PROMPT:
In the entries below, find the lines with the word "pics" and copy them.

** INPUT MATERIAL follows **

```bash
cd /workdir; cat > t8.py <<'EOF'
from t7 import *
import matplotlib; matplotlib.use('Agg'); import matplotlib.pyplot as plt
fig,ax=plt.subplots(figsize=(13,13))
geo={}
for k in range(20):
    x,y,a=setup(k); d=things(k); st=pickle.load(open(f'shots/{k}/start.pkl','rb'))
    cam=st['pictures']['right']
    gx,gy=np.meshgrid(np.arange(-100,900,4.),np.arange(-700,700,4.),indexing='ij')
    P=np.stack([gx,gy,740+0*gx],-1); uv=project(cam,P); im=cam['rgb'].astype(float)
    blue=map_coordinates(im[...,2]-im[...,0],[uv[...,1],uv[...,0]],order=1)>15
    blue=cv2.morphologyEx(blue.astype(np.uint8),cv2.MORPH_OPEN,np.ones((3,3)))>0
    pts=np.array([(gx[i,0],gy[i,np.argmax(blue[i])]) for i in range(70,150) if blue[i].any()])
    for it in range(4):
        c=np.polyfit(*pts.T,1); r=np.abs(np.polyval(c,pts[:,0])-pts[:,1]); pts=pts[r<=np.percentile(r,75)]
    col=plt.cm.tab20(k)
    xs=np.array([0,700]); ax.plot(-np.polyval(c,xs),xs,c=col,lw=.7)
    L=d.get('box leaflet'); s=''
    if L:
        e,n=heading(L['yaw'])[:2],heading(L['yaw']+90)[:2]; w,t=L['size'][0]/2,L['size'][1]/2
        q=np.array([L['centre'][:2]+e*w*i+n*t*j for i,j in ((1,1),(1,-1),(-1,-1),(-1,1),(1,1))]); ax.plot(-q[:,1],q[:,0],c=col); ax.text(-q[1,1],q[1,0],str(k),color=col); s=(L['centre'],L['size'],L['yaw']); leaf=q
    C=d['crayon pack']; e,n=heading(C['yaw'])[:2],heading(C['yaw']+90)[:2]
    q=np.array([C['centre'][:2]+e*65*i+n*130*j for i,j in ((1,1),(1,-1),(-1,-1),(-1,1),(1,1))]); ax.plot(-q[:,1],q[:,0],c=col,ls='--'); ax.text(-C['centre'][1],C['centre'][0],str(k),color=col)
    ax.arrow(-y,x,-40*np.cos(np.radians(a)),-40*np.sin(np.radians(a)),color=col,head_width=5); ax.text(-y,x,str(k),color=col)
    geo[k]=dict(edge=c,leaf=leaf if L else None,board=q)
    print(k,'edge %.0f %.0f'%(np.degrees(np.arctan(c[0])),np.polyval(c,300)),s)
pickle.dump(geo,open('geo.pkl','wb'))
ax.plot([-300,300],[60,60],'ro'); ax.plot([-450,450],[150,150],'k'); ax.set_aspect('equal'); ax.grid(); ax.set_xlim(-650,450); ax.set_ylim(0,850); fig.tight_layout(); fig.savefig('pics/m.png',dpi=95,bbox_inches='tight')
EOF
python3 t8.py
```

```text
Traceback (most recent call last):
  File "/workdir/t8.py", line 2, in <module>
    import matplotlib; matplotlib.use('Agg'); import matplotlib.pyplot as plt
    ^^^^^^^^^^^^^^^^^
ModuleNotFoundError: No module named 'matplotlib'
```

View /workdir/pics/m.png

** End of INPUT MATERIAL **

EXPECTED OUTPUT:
ax.plot([-300,300],[60,60],'ro'); ax.plot([-450,450],[150,150],'k'); ax.set_aspect('equal'); ax.grid(); ax.set_xlim(-650,450); ax.set_ylim(0,850); fig.tight_layout(); fig.savefig('pics/m.png',dpi=95,bbox_inches='tight')
View /workdir/pics/m.png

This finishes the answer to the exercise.